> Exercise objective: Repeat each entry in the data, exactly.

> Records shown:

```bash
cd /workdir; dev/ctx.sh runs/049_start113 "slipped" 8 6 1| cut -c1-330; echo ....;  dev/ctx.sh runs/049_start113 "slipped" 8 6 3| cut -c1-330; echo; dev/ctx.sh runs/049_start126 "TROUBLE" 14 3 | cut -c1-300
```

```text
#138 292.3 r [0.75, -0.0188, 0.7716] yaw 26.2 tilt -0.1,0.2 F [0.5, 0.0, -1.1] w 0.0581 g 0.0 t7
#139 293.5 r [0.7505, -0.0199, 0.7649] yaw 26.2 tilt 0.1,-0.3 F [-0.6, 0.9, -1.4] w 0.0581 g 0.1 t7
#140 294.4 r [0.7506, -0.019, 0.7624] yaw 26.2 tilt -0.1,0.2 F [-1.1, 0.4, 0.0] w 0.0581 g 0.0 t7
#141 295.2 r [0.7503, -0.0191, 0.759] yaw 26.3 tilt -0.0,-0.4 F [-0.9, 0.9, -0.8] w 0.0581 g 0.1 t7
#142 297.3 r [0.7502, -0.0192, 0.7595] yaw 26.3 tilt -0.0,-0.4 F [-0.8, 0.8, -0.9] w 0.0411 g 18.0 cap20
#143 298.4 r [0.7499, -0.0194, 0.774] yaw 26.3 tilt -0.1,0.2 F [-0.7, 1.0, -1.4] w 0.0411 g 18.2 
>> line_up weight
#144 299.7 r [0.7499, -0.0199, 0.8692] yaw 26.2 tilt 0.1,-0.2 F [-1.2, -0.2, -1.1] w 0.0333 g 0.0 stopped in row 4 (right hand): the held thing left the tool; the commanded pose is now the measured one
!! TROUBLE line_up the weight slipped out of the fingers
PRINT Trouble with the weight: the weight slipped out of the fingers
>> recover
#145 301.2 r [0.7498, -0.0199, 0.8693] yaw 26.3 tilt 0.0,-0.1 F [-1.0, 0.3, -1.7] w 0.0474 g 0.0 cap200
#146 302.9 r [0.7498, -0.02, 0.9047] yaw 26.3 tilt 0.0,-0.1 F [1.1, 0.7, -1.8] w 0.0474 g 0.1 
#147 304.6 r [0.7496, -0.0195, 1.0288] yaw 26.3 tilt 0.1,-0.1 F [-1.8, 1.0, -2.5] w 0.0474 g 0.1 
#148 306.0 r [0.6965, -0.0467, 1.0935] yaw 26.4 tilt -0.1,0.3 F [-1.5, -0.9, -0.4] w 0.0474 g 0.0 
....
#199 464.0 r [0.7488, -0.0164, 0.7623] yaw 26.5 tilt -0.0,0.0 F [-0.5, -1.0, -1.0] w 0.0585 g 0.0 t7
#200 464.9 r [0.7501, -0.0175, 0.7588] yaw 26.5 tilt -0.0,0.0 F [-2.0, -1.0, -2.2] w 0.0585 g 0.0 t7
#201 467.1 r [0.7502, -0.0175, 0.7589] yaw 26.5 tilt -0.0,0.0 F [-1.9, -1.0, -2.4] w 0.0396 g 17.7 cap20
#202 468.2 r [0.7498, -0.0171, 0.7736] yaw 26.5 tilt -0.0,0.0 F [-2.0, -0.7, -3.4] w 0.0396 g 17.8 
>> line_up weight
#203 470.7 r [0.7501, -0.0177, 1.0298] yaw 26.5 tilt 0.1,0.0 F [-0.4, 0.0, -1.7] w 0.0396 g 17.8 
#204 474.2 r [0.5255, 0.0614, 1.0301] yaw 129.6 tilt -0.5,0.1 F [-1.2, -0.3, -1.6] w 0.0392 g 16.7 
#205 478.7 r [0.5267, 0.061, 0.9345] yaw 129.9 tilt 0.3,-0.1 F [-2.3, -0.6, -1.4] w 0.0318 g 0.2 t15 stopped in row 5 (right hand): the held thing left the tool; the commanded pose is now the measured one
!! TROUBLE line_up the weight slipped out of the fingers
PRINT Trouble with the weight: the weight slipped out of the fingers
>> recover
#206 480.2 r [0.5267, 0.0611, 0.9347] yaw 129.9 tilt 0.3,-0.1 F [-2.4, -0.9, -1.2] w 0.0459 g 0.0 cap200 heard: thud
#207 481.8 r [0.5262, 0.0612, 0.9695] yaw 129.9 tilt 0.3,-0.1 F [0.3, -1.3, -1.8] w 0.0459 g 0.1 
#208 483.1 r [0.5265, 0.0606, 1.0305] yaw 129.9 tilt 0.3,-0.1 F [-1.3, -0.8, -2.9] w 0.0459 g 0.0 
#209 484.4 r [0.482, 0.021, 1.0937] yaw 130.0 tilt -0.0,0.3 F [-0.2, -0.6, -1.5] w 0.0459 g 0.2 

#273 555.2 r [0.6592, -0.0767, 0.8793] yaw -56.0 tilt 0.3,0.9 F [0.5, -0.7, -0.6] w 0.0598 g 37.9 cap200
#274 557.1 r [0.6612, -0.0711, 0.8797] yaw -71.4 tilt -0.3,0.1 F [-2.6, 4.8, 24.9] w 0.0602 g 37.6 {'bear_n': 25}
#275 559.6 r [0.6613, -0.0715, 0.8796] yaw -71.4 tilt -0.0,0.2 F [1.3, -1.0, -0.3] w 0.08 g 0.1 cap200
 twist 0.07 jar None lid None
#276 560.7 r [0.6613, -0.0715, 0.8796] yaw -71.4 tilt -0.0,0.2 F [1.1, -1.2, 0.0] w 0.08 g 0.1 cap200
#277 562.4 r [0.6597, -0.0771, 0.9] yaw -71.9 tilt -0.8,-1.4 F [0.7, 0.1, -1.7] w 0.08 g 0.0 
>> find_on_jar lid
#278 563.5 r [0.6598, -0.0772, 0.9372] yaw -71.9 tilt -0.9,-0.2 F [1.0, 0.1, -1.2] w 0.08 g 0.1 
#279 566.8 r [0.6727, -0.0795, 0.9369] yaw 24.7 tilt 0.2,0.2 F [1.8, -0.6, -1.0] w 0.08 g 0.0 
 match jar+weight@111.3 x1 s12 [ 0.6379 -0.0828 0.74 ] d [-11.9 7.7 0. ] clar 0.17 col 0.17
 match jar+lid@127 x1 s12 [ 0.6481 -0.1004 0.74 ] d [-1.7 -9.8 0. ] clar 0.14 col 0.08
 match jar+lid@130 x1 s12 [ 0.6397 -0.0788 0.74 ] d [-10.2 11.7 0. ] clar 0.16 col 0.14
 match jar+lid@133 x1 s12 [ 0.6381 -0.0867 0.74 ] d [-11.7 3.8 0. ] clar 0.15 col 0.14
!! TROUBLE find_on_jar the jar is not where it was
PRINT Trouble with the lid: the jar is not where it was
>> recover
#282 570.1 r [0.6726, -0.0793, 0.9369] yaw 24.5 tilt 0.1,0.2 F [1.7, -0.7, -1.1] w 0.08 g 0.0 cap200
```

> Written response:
```bash
cd /workdir; dev/ctx.sh runs/049_start113 "slipped" 8 6 1| cut -c1-330; echo ....;  dev/ctx.sh runs/049_start113 "slipped" 8 6 3| cut -c1-330; echo; dev/ctx.sh runs/049_start126 "TROUBLE" 14 3 | cut -c1-300
```

```text
#138 292.3 r [0.75, -0.0188, 0.7716] yaw 26.2 tilt -0.1,0.2 F [0.5, 0.0, -1.1] w 0.0581 g 0.0 t7
#139 293.5 r [0.7505, -0.0199, 0.7649] yaw 26.2 tilt 0.1,-0.3 F [-0.6, 0.9, -1.4] w 0.0581 g 0.1 t7
#140 294.4 r [0.7506, -0.019, 0.7624] yaw 26.2 tilt -0.1,0.2 F [-1.1, 0.4, 0.0] w 0.0581 g 0.0 t7
#141 295.2 r [0.7503, -0.0191, 0.759] yaw 26.3 tilt -0.0,-0.4 F [-0.9, 0.9, -0.8] w 0.0581 g 0.1 t7
#142 297.3 r [0.7502, -0.0192, 0.7595] yaw 26.3 tilt -0.0,-0.4 F [-0.8, 0.8, -0.9] w 0.0411 g 18.0 cap20
#143 298.4 r [0.7499, -0.0194, 0.774] yaw 26.3 tilt -0.1,0.2 F [-0.7, 1.0, -1.4] w 0.0411 g 18.2 
>> line_up weight
#144 299.7 r [0.7499, -0.0199, 0.8692] yaw 26.2 tilt 0.1,-0.2 F [-1.2, -0.2, -1.1] w 0.0333 g 0.0 stopped in row 4 (right hand): the held thing left the tool; the commanded pose is now the measured one
!! TROUBLE line_up the weight slipped out of the fingers
PRINT Trouble with the weight: the weight slipped out of the fingers
>> recover
#145 301.2 r [0.7498, -0.0199, 0.8693] yaw 26.3 tilt 0.0,-0.1 F [-1.0, 0.3, -1.7] w 0.0474 g 0.0 cap200
#146 302.9 r [0.7498, -0.02, 0.9047] yaw 26.3 tilt 0.0,-0.1 F [1.1, 0.7, -1.8] w 0.0474 g 0.1 
#147 304.6 r [0.7496, -0.0195, 1.0288] yaw 26.3 tilt 0.1,-0.1 F [-1.8, 1.0, -2.5] w 0.0474 g 0.1 
#148 306.0 r [0.6965, -0.0467, 1.0935] yaw 26.4 tilt -0.1,0.3 F [-1.5, -0.9, -0.4] w 0.0474 g 0.0 
....
#199 464.0 r [0.7488, -0.0164, 0.7623] yaw 26.5 tilt -0.0,0.0 F [-0.5, -1.0, -1.0] w 0.0585 g 0.0 t7
#200 464.9 r [0.7501, -0.0175, 0.7588] yaw 26.5 tilt -0.0,0.0 F [-2.0, -1.0, -2.2] w 0.0585 g 0.0 t7
#201 467.1 r [0.7502, -0.0175, 0.7589] yaw 26.5 tilt -0.0,0.0 F [-1.9, -1.0, -2.4] w 0.0396 g 17.7 cap20
#202 468.2 r [0.7498, -0.0171, 0.7736] yaw 26.5 tilt -0.0,0.0 F [-2.0, -0.7, -3.4] w 0.0396 g 17.8 
>> line_up weight
#203 470.7 r [0.7501, -0.0177, 1.0298] yaw 26.5 tilt 0.1,0.0 F [-0.4, 0.0, -1.7] w 0.0396 g 17.8 
#204 474.2 r [0.5255, 0.0614, 1.0301] yaw 129.6 tilt -0.5,0.1 F [-1.2, -0.3, -1.6] w 0.0392 g 16.7 
#205 478.7 r [0.5267, 0.061, 0.9345] yaw 129.9 tilt 0.3,-0.1 F [-2.3, -0.6, -1.4] w 0.0318 g 0.2 t15 stopped in row 5 (right hand): the held thing left the tool; the commanded pose is now the measured one
!! TROUBLE line_up the weight slipped out of the fingers
PRINT Trouble with the weight: the weight slipped out of the fingers
>> recover
#206 480.2 r [0.5267, 0.0611, 0.9347] yaw 129.9 tilt 0.3,-0.1 F [-2.4, -0.9, -1.2] w 0.0459 g 0.0 cap200 heard: thud
#207 481.8 r [0.5262, 0.0612, 0.9695] yaw 129.9 tilt 0.3,-0.1 F [0.3, -1.3, -1.8] w 0.0459 g 0.1 
#208 483.1 r [0.5265, 0.0606, 1.0305] yaw 129.9 tilt 0.3,-0.1 F [-1.3, -0.8, -2.9] w 0.0459 g 0.0 
#209 484.4 r [0.482, 0.021, 1.0937] yaw 130.0 tilt -0.0,0.3 F [-0.2, -0.6, -1.5] w 0.0459 g 0.2 

#273 555.2 r [0.6592, -0.0767, 0.8793] yaw -56.0 tilt 0.3,0.9 F [0.5, -0.7, -0.6] w 0.0598 g 37.9 cap200
#274 557.1 r [0.6612, -0.0711, 0.8797] yaw -71.4 tilt -0.3,0.1 F [-2.6, 4.8, 24.9] w 0.0602 g 37.6 {'bear_n': 25}
#275 559.6 r [0.6613, -0.0715, 0.8796] yaw -71.4 tilt -0.0,0.2 F [1.3, -1.0, -0.3] w 0.08 g 0.1 cap200
 twist 0.07 jar None lid None
#276 560.7 r [0.6613, -0.0715, 0.8796] yaw -71.4 tilt -0.0,0.2 F [1.1, -1.2, 0.0] w 0.08 g 0.1 cap200
#277 562.4 r [0.6597, -0.0771, 0.9] yaw -71.9 tilt -0.8,-1.4 F [0.7, 0.1, -1.7] w 0.08 g 0.0 
>> find_on_jar lid
#278 563.5 r [0.6598, -0.0772, 0.9372] yaw -71.9 tilt -0.9,-0.2 F [1.0, 0.1, -1.2] w 0.08 g 0.1 
#279 566.8 r [0.6727, -0.0795, 0.9369] yaw 24.7 tilt 0.2,0.2 F [1.8, -0.6, -1.0] w 0.08 g 0.0 
 match jar+weight@111.3 x1 s12 [ 0.6379 -0.0828 0.74 ] d [-11.9 7.7 0. ] clar 0.17 col 0.17
 match jar+lid@127 x1 s12 [ 0.6481 -0.1004 0.74 ] d [-1.7 -9.8 0. ] clar 0.14 col 0.08
 match jar+lid@130 x1 s12 [ 0.6397 -0.0788 0.74 ] d [-10.2 11.7 0. ] clar 0.16 col 0.14
 match jar+lid@133 x1 s12 [ 0.6381 -0.0867 0.74 ] d [-11.7 3.8 0. ] clar 0.15 col 0.14
!! TROUBLE find_on_jar the jar is not where it was
PRINT Trouble with the lid: the jar is not where it was
>> recover
#282 570.1 r [0.6726, -0.0793, 0.9369] yaw 24.5 tilt 0.1,0.2 F [1.7, -0.7, -1.1] w 0.08 g 0.0 cap200
```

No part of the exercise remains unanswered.